Second is that the video of the descent prior to failure was ridiculously shaky... the extra “give” from the lost bolt showing up in the result.
What still perplexes me, though, is that after noticing the loose screw the first time, I used Loctite 222 to secure them both. I think that there
are more different Loctite products than atoms in the universe, but this seemed to be an appropriate one for this situation. Yet,
the screw was nowhere to be found. (Had the first screw also broken in half, part of it would have remained in the mount just as
part of the second screw remained in the mount.)

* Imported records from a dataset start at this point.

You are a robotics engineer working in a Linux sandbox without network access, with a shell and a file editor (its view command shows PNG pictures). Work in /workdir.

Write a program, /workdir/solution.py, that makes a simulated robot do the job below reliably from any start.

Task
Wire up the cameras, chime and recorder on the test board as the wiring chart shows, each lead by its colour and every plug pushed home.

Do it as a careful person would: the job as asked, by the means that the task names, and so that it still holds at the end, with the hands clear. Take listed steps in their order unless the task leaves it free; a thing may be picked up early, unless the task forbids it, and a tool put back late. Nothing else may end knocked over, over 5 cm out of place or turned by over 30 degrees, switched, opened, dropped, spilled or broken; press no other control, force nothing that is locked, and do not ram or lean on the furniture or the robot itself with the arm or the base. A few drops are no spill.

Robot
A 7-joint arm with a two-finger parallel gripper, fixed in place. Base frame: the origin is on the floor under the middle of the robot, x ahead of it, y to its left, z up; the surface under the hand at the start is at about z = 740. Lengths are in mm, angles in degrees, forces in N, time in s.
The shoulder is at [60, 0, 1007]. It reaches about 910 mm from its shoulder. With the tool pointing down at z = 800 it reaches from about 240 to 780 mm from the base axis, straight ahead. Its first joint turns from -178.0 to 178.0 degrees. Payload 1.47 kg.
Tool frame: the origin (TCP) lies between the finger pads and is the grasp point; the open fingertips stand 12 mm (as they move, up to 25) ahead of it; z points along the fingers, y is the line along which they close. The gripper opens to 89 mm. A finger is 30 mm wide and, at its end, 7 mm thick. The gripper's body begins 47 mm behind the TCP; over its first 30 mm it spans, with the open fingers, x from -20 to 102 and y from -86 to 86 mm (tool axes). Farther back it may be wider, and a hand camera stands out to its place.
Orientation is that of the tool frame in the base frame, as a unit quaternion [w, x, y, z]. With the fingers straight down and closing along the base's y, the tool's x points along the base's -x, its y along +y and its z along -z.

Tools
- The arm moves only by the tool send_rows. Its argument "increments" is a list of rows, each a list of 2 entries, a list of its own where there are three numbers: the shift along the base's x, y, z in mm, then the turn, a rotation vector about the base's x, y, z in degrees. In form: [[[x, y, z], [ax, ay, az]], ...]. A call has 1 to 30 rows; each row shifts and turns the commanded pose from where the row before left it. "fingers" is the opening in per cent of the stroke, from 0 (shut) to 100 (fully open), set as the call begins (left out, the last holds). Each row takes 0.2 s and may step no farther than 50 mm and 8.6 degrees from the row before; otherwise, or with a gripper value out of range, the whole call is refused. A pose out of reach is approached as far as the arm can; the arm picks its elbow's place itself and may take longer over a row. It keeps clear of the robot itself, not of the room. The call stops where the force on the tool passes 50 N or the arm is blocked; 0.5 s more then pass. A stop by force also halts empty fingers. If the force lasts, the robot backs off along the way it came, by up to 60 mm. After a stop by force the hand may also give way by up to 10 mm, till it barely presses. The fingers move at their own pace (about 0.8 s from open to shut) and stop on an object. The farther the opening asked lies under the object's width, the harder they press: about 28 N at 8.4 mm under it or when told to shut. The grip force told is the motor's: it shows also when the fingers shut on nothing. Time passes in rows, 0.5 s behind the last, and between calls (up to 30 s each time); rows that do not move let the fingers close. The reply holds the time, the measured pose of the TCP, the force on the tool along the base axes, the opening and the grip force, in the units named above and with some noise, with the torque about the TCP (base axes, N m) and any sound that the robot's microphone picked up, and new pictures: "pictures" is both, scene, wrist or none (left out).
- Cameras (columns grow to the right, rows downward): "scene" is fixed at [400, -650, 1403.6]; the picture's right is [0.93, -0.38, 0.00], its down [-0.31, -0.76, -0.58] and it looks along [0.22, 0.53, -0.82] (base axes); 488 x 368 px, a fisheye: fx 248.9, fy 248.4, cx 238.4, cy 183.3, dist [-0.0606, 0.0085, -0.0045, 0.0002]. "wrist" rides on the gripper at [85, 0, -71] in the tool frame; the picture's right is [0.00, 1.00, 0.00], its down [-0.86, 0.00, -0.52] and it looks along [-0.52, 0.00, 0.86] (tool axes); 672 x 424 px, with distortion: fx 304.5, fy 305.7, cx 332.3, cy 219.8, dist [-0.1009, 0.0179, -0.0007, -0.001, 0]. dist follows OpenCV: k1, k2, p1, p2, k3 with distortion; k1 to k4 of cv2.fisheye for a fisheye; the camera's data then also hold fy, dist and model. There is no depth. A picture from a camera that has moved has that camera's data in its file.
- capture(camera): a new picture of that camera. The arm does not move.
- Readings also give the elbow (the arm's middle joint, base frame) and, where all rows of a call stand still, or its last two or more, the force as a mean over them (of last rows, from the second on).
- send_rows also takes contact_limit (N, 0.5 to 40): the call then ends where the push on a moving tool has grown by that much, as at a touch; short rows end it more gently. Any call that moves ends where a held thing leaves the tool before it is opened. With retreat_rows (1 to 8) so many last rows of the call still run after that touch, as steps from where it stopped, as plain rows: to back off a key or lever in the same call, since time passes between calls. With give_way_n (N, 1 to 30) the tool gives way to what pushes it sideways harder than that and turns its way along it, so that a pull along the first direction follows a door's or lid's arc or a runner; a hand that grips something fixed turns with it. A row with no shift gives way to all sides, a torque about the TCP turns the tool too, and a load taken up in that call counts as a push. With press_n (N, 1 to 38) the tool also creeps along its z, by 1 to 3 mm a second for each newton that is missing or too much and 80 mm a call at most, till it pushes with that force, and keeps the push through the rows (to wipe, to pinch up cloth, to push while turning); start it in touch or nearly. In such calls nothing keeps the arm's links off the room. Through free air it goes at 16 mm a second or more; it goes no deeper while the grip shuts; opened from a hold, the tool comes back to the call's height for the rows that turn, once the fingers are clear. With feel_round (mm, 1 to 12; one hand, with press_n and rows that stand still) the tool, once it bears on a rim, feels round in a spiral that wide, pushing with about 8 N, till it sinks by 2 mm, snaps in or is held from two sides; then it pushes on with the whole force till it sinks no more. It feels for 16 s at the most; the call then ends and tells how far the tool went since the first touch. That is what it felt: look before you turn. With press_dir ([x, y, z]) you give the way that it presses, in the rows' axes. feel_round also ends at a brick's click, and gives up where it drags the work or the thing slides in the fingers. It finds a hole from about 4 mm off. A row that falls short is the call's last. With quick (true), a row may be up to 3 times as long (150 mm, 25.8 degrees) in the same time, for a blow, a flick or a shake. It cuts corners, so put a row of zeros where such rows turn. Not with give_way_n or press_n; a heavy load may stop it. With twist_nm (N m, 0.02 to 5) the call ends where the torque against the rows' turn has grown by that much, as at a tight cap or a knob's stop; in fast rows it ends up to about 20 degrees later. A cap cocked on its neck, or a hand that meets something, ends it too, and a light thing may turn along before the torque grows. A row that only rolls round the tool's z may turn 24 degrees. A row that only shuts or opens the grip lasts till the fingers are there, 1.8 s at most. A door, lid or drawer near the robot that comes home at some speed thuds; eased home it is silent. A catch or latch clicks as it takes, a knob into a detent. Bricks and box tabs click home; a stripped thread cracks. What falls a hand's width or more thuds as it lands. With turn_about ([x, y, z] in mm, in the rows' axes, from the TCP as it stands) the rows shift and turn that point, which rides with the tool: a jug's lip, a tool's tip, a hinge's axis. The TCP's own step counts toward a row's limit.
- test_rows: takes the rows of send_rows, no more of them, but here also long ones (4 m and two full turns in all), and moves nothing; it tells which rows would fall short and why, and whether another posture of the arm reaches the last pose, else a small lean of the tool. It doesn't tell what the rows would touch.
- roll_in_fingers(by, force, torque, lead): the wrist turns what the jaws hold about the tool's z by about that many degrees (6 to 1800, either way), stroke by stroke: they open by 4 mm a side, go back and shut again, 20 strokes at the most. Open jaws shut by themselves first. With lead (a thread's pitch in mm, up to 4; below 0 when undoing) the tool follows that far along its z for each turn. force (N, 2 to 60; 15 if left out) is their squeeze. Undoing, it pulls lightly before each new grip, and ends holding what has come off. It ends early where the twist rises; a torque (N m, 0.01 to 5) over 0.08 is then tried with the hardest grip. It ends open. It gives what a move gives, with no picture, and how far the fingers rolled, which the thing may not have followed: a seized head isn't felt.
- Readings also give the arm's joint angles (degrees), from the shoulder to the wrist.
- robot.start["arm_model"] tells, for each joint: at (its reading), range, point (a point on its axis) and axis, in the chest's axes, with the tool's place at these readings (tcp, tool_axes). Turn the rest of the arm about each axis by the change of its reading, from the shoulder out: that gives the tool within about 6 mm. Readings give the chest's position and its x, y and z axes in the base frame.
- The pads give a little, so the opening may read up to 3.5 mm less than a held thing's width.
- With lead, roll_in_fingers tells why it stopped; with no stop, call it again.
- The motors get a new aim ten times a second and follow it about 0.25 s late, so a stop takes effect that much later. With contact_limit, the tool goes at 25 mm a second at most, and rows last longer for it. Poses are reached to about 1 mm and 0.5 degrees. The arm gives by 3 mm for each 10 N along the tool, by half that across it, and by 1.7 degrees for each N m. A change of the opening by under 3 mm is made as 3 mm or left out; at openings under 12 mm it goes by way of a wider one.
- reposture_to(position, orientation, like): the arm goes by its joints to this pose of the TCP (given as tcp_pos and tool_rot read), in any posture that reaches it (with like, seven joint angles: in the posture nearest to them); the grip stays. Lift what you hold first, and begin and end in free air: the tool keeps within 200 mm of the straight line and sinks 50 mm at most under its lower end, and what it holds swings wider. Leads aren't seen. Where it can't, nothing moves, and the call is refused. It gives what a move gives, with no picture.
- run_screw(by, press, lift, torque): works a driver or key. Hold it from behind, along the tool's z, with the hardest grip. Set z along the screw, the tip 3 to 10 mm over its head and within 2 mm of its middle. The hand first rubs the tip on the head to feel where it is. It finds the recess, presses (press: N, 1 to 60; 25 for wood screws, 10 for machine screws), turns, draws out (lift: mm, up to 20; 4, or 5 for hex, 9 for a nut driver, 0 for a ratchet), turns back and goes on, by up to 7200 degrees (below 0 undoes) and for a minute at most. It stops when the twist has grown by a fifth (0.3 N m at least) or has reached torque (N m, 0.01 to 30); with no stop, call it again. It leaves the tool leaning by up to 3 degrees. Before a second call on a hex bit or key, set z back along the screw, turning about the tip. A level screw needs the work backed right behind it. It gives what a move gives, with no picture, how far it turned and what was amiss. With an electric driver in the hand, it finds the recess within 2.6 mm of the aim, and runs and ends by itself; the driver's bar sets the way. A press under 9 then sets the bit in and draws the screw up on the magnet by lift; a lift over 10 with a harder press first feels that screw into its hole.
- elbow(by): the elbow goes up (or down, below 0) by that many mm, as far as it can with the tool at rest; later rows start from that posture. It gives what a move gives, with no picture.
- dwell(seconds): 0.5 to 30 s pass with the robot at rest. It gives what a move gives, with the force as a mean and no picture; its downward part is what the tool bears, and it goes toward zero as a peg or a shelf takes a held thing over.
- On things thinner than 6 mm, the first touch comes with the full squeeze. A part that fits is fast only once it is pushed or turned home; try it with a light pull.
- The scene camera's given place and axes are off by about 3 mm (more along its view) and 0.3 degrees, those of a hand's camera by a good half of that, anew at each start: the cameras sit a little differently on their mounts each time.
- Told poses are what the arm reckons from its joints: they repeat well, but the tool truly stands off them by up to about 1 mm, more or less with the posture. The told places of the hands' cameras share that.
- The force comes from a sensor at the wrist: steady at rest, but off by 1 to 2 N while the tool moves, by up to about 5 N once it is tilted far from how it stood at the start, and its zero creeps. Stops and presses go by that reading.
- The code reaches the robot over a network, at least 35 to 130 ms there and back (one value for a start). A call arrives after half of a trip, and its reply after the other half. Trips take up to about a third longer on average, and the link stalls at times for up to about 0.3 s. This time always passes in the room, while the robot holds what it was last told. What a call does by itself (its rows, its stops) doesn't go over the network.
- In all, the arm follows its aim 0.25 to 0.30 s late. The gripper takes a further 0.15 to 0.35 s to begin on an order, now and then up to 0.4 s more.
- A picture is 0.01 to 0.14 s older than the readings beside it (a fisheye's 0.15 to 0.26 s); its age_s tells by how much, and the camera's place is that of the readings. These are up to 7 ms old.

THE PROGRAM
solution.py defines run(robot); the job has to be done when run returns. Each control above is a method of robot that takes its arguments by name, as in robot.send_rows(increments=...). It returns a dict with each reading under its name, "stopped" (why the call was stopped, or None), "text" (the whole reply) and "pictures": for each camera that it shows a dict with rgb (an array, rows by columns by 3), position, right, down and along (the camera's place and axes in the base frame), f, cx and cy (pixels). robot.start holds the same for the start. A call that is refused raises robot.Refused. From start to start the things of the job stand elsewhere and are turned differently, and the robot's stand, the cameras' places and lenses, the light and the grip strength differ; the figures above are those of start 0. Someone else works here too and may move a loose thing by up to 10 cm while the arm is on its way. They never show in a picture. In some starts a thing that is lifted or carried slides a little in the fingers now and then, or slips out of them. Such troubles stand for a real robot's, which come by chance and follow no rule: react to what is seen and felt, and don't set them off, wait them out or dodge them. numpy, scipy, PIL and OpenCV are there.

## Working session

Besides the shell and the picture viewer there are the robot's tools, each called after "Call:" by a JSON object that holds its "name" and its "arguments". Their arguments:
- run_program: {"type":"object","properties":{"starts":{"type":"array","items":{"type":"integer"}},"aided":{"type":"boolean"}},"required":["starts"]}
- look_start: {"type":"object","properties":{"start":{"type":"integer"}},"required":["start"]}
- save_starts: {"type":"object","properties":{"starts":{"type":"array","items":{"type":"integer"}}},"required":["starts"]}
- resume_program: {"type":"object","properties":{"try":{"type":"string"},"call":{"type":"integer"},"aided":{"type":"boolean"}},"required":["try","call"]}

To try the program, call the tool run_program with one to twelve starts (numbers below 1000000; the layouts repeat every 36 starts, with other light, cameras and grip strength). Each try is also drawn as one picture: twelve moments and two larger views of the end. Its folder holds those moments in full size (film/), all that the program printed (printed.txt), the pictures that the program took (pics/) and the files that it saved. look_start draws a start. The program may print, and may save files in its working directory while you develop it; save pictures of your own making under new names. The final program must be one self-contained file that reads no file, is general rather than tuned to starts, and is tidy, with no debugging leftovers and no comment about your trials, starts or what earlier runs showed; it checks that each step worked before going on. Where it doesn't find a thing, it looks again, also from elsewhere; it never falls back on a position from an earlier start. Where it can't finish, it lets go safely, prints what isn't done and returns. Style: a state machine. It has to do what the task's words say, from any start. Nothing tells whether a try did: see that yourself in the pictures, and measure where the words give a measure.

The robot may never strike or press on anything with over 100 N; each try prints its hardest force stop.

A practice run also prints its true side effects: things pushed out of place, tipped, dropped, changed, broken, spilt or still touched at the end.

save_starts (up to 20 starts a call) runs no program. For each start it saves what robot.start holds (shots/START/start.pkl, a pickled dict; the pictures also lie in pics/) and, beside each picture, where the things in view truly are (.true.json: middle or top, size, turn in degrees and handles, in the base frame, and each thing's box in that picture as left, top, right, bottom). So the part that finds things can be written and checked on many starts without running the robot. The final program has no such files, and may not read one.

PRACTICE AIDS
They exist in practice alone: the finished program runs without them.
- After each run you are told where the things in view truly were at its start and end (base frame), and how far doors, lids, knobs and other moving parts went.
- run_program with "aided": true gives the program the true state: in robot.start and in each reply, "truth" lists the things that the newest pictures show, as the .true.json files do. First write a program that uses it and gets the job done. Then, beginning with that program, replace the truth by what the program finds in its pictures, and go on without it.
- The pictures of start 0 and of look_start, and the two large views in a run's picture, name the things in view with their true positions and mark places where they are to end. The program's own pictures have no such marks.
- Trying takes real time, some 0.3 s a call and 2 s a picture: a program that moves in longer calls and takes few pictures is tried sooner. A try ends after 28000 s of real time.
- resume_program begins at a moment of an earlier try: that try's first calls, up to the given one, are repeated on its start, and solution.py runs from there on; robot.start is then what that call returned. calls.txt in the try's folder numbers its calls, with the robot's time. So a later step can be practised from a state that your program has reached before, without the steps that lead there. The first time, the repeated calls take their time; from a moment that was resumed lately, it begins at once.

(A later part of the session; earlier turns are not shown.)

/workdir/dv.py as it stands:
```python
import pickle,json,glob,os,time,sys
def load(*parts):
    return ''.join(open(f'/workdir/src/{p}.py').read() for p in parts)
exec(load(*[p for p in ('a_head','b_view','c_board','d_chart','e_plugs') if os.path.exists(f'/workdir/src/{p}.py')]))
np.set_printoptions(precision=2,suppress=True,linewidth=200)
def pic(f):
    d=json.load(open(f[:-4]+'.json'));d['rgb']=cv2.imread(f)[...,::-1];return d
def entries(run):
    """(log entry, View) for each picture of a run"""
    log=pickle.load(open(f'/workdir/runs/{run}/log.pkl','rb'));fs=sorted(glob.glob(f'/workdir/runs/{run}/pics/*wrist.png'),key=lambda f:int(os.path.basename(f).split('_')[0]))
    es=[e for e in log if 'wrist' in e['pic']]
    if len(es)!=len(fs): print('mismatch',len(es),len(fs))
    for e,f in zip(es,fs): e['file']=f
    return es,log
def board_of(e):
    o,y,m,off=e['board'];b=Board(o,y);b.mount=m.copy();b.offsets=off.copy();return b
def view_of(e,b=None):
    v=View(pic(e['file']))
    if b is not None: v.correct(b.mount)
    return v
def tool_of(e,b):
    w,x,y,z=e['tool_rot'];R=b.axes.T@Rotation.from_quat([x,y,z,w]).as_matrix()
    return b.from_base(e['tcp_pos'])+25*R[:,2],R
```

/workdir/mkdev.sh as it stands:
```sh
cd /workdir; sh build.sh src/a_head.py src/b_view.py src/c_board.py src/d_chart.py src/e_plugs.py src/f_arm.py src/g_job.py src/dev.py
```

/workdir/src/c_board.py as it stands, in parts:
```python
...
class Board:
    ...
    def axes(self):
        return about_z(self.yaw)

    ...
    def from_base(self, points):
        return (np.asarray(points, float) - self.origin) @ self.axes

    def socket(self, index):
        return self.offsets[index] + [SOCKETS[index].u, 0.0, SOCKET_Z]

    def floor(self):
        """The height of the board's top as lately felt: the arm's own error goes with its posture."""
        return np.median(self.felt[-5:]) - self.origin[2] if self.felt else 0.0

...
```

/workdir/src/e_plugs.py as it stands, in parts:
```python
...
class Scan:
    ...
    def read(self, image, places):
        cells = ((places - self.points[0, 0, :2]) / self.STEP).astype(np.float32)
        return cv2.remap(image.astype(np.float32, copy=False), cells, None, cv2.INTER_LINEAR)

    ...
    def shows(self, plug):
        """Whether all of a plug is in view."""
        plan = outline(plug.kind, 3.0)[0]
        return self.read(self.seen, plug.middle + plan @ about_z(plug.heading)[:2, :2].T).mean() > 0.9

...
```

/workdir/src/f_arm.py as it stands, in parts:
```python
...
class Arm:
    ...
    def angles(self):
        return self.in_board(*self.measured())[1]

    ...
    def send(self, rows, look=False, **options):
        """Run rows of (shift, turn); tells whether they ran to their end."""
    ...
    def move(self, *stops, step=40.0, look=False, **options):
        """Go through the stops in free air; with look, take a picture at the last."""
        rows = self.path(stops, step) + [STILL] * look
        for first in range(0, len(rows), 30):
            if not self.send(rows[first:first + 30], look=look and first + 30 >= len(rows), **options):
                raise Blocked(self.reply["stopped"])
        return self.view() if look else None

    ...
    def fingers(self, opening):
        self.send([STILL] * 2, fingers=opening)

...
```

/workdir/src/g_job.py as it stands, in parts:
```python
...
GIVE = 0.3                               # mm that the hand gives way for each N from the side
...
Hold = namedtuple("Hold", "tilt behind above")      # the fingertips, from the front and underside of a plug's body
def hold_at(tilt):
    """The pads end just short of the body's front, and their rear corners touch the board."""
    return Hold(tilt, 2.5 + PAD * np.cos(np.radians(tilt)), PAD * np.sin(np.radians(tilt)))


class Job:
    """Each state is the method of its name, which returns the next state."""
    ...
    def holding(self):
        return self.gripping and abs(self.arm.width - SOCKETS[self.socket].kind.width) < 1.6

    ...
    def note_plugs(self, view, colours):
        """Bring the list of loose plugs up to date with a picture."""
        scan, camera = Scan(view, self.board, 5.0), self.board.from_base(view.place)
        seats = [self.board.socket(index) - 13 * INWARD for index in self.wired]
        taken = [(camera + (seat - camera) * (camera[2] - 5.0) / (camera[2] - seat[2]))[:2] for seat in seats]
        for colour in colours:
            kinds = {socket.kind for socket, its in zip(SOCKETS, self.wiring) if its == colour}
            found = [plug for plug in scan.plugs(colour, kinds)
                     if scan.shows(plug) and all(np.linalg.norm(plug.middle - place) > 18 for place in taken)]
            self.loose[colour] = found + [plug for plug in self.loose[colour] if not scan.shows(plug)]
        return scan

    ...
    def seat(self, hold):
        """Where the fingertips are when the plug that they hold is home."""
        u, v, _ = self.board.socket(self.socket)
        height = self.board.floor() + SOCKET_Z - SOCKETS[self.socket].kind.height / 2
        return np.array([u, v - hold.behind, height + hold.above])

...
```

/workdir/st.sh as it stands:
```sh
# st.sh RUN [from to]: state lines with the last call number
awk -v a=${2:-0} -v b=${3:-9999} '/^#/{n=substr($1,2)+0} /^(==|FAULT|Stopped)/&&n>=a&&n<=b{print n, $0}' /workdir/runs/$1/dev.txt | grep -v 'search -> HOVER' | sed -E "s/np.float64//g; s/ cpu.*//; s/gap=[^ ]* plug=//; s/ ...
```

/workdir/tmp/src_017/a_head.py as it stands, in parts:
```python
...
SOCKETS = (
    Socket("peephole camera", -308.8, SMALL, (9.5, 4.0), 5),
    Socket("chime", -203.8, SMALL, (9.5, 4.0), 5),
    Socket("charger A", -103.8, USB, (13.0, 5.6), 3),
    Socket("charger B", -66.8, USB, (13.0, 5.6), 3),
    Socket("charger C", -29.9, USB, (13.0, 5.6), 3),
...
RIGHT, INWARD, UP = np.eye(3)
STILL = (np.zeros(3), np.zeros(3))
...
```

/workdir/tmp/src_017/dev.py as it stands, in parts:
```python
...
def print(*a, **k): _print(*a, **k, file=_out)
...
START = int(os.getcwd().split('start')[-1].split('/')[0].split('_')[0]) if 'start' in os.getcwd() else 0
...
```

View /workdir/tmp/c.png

K-EDGE mounts are well respected, and the one
I had is highly rated at Amazon by what seem to be real reviews. The bolts
aside, it seems rock solid, so I sent them a note asking whether they had
a unibody version of the mount.
I didn't expect much. A different company (TiGRA), for example, didn't even response when I reached
out to them after their mount disintegrated, sending my iPhone 6+
smashing into the pavement.
But K-EDGE responded right away. They noted that they tend to see this kind of separation after a
crash. I suppose that in the case of a crash, such a
separation is a feature: the mount separates upon impact, lowering the stress on your
much-more-pricey bike and accessories (or, more importantly, giving way to your body being flung about instead of impaling a cycling computer in your gut).
In my note to them I didn't ask for anything but information, but in their first response they asked me to fill out a warranty/return form, and asked for more details about the failure. I sent them
a bunch of photos and the video that my Fly12 was taking at the time of the failure.
Their second response, which came equally quickly, is a model for excellent customer relations. They had never seen a failure
like this, which one supposes would make them skeptical of the story they were hearing, but if they harbored any suspicion, they
kept it to themselves. First they addressed the current situation: they said they were expressing me two copies of the mount (at
their expense, to my address in Japan, even though I had bought the mount in America), which I could do with what I wanted. They
noted that if I didn't trust the mount, I could sell them to fund whatever mount solution I might decide to go with. That last bit
about selling them showed me that they weren't just going through the “give him something to shut him up” motions. They truly
cared. Seth Godin would be proud. I was impressed.
Then on to why the mount failed in the first place. They said that thought that perhaps
“the bolts were over torqued causing them the break under extreme stress”.
This mention of “over torqued”
obviously means "we think you must be inhumanly strong... Superman must cower in your presences, and women must swoon at your devastating good looks". It's a plainly-superficial attempt to flatter, and, I must say, remarkably effective.